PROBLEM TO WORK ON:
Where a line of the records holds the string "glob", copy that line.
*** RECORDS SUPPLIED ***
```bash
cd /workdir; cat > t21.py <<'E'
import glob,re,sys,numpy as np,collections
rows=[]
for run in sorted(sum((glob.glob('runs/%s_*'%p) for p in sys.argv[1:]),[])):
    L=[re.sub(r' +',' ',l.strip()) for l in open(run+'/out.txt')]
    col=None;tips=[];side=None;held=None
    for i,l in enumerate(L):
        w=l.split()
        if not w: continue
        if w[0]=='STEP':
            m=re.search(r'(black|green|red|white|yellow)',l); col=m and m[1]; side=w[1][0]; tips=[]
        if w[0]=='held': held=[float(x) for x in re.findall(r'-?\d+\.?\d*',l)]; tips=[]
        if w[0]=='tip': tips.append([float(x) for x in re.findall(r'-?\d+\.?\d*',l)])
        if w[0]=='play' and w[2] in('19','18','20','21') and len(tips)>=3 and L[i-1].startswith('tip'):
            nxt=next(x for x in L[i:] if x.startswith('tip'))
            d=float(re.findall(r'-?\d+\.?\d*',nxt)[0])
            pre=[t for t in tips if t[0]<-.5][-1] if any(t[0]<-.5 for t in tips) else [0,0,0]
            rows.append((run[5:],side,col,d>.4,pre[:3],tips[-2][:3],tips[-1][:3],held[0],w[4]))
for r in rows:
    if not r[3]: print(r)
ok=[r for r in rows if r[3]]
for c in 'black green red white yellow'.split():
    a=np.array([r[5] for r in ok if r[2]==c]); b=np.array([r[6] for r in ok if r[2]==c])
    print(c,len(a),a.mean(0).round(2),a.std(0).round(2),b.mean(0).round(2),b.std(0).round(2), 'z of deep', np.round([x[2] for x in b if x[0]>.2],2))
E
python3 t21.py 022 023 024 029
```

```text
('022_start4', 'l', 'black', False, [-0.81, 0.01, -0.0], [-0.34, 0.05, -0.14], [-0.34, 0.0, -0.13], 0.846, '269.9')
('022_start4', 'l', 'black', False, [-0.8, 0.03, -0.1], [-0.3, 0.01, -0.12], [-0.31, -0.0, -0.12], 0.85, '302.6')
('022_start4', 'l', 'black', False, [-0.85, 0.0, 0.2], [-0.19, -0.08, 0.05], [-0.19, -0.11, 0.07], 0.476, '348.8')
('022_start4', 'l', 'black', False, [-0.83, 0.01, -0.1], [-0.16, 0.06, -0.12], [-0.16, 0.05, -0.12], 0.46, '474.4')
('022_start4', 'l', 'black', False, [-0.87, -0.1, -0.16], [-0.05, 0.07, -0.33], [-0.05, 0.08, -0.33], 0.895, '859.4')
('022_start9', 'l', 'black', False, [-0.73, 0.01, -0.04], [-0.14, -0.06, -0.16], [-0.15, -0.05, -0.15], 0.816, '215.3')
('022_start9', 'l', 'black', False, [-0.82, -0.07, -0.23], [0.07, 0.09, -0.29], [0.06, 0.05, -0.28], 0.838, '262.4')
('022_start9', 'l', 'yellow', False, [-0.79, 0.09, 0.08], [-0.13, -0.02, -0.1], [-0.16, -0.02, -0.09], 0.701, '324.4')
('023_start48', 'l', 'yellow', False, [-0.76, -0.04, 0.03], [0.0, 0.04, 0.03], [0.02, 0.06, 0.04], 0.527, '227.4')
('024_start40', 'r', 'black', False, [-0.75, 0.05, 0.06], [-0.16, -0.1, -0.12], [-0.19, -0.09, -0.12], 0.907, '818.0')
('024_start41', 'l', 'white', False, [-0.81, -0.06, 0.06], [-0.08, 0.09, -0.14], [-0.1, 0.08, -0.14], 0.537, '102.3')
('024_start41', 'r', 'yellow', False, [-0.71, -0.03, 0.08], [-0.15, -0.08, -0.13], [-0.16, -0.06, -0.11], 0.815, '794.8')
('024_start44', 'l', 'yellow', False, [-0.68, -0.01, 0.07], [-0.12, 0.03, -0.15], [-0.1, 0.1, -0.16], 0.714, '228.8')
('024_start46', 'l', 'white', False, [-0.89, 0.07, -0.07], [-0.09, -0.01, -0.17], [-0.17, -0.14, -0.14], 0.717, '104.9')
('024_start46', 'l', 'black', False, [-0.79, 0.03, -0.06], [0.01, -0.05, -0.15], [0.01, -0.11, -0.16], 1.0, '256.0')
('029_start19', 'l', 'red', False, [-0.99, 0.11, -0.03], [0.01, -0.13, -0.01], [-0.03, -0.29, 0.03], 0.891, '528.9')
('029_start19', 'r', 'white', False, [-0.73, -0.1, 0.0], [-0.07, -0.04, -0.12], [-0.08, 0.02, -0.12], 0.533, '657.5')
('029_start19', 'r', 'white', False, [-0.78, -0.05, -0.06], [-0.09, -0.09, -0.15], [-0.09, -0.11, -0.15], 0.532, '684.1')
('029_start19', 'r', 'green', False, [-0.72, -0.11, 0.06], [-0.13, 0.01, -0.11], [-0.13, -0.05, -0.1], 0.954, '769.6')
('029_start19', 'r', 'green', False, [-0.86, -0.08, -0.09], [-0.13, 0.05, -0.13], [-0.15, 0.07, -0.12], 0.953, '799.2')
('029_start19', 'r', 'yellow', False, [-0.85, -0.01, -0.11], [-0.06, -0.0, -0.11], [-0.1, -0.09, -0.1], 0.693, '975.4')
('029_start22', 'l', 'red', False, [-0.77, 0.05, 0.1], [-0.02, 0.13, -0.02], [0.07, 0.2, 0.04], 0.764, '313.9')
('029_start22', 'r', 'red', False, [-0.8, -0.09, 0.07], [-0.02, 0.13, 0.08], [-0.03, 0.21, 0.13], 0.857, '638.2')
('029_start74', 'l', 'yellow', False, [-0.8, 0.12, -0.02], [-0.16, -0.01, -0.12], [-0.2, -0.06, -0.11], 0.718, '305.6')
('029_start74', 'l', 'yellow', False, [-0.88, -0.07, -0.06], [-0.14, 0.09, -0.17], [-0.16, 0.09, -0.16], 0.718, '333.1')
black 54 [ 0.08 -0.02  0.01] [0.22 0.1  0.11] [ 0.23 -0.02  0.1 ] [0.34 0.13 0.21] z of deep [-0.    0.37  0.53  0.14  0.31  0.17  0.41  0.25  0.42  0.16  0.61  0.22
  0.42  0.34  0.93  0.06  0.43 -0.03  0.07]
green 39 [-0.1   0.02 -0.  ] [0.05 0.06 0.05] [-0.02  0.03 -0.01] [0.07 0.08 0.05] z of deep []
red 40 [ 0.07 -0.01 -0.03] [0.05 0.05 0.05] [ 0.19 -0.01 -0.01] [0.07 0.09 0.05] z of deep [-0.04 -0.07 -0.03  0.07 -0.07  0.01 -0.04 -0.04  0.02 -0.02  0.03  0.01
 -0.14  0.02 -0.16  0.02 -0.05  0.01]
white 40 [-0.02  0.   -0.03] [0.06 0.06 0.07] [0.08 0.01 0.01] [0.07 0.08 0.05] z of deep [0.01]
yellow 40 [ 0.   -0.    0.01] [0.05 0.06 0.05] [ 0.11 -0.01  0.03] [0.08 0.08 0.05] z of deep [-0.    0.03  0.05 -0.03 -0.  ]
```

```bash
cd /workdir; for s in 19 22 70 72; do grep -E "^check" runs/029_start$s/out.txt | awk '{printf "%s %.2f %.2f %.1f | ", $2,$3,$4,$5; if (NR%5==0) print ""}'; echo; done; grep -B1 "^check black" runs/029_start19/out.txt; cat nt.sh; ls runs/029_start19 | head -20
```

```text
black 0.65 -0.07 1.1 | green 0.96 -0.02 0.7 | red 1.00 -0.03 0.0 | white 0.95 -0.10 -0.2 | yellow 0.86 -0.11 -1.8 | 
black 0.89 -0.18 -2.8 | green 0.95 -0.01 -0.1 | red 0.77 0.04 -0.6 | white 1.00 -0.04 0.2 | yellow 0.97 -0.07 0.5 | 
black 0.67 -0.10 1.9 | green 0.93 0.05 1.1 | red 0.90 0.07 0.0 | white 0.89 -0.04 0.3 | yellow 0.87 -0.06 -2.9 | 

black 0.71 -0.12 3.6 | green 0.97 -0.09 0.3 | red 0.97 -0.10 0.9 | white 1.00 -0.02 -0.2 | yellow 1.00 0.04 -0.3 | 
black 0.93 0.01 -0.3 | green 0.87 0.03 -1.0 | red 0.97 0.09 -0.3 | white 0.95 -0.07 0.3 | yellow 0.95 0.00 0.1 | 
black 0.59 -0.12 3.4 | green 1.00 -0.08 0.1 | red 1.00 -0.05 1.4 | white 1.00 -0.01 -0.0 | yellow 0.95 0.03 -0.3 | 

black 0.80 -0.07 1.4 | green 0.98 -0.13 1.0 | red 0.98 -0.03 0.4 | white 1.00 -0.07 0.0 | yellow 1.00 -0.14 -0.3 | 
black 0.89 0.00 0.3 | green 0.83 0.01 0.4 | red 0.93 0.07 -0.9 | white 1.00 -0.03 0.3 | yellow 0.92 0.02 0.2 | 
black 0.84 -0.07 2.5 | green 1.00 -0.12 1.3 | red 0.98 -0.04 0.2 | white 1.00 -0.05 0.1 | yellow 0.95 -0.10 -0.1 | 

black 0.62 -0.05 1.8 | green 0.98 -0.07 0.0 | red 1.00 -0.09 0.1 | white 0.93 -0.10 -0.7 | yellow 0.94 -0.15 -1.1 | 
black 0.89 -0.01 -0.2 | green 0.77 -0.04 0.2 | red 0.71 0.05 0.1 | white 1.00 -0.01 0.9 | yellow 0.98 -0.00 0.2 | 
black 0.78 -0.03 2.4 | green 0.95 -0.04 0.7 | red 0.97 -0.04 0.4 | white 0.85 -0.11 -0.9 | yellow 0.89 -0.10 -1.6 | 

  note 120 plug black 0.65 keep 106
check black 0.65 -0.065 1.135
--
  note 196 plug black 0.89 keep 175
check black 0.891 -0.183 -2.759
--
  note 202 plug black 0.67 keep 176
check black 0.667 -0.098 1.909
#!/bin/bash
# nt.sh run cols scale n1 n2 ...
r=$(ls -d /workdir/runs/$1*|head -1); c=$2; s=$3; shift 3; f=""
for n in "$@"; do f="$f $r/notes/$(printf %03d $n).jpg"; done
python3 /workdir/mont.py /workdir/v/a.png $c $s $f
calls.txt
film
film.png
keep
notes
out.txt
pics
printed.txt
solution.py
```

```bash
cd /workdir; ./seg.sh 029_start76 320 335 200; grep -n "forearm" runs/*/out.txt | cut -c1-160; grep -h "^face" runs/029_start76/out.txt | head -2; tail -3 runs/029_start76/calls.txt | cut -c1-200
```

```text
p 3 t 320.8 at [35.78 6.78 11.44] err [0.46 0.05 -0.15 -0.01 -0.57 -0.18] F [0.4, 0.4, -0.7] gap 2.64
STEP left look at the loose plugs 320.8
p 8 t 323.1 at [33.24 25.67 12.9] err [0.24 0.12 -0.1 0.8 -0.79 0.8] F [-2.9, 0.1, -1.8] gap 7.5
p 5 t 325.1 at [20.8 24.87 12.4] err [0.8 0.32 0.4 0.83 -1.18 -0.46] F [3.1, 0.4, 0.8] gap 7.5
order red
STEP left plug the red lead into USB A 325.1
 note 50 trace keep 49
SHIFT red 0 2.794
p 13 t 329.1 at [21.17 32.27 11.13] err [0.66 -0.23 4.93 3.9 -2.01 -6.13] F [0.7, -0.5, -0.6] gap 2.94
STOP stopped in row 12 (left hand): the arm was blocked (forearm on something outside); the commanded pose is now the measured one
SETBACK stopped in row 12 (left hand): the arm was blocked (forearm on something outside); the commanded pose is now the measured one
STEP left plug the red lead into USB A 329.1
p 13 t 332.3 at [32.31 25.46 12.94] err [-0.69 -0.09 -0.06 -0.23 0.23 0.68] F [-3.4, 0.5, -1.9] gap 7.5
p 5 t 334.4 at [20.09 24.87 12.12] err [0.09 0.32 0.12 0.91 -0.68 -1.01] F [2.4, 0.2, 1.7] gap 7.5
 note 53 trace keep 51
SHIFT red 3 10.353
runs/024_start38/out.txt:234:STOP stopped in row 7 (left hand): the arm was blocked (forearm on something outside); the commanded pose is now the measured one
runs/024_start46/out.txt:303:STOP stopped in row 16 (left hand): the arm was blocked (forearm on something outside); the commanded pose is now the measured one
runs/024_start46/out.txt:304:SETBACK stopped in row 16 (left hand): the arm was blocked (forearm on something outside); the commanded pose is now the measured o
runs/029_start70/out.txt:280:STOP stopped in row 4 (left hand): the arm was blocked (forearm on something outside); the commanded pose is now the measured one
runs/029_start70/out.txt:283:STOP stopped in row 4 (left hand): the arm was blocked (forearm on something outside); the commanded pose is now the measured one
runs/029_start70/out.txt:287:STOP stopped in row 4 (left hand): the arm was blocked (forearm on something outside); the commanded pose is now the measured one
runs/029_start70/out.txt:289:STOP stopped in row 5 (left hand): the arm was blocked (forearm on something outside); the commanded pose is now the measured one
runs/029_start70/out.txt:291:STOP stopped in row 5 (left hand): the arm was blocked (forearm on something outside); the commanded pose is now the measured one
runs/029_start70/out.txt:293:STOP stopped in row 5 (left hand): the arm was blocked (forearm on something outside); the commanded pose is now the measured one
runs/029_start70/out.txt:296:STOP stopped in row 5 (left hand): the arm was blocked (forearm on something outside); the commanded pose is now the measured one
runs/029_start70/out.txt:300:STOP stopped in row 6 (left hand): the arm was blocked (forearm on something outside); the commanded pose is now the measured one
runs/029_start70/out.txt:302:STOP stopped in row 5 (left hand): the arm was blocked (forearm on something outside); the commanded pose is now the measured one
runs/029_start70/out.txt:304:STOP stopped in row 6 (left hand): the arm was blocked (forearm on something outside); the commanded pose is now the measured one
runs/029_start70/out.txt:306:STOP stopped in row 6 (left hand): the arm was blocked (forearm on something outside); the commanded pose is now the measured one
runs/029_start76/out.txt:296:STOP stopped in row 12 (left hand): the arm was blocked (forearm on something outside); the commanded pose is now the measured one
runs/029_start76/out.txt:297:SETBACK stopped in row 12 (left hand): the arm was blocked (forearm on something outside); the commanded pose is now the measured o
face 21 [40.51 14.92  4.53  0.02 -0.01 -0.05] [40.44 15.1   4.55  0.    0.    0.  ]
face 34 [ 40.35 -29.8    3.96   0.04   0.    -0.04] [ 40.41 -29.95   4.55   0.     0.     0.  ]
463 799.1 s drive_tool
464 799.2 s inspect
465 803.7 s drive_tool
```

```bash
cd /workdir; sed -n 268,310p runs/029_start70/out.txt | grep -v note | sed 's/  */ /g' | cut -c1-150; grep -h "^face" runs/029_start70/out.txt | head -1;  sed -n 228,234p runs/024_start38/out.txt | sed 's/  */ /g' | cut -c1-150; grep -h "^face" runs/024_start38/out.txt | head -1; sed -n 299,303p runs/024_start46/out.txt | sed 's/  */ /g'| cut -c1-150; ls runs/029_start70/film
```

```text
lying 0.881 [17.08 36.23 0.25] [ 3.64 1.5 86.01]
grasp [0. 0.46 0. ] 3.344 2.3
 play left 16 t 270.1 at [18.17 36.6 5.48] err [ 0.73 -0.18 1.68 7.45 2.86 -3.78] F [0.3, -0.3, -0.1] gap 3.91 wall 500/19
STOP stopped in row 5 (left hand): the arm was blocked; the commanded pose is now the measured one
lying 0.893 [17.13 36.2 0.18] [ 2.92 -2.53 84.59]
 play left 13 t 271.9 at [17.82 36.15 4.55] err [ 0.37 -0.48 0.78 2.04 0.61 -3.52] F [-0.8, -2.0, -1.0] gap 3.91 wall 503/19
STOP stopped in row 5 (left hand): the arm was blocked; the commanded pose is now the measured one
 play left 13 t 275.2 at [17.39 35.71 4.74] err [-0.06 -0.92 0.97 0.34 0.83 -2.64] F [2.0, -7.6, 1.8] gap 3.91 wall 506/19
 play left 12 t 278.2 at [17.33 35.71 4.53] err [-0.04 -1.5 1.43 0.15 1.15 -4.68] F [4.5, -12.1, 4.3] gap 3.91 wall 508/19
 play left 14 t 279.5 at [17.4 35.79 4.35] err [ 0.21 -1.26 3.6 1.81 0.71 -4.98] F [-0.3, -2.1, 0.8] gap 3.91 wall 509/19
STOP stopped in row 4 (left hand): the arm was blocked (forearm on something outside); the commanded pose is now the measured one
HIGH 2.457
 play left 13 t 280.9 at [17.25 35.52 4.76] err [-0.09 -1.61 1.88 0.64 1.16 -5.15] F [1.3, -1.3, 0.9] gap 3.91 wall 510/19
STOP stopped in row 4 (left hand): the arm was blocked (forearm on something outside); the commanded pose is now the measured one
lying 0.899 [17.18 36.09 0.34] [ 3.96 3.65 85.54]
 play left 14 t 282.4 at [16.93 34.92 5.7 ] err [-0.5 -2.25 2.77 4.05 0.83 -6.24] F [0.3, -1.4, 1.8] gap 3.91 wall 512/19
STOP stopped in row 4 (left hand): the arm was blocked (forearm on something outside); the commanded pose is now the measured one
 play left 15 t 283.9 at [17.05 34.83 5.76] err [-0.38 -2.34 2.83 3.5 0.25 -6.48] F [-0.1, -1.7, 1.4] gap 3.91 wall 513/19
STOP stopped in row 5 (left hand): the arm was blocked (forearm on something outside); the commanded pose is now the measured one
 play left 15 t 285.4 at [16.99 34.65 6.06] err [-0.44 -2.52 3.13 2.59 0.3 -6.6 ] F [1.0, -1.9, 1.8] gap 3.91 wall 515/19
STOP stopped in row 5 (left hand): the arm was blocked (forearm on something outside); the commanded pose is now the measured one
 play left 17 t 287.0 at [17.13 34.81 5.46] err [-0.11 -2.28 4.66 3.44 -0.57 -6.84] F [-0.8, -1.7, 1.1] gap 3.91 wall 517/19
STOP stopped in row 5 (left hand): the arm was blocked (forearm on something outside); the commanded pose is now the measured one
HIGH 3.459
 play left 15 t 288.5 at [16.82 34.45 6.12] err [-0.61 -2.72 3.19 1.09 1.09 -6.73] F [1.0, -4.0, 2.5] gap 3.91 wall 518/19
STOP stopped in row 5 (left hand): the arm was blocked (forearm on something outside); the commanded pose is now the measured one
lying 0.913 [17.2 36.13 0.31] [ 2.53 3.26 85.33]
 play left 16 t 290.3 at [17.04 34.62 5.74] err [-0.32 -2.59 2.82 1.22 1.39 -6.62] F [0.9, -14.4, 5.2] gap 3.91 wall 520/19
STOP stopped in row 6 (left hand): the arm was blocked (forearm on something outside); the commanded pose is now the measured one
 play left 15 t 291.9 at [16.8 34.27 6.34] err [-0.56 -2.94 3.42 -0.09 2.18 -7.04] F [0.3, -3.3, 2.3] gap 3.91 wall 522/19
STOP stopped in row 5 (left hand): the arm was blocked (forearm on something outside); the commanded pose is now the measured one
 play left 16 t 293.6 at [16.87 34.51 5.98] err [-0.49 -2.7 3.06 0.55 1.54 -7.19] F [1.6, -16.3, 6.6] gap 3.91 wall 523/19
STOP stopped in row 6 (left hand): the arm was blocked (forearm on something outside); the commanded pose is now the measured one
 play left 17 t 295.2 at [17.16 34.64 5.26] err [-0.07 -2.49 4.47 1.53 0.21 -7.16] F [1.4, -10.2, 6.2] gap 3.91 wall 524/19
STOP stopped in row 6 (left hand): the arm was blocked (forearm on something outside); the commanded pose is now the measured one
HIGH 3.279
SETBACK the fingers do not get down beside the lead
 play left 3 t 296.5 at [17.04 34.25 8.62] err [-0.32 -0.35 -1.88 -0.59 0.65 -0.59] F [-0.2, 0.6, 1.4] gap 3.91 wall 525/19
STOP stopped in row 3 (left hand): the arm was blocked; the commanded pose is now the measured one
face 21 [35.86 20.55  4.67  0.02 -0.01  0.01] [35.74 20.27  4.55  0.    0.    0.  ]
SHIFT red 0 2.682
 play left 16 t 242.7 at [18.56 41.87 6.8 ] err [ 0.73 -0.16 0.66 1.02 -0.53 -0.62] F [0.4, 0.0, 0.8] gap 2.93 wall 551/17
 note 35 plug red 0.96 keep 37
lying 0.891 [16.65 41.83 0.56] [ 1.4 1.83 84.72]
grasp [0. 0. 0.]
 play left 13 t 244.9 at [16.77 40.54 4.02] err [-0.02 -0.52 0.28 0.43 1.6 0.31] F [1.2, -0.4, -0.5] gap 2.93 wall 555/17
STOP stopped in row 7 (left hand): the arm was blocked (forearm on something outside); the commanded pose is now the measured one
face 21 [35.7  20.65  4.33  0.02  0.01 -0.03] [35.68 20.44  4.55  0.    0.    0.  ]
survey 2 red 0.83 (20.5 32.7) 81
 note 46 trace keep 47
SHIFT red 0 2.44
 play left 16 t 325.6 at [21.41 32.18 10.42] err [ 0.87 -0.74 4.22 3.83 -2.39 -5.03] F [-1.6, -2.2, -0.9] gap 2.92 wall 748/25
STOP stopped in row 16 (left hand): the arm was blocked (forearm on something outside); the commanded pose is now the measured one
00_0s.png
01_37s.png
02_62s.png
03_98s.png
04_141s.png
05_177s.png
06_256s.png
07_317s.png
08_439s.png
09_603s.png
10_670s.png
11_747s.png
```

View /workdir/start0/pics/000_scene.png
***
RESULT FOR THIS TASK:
import glob,re,sys,numpy as np,collections
for run in sorted(sum((glob.glob('runs/%s_*'%p) for p in sys.argv[1:]),[])):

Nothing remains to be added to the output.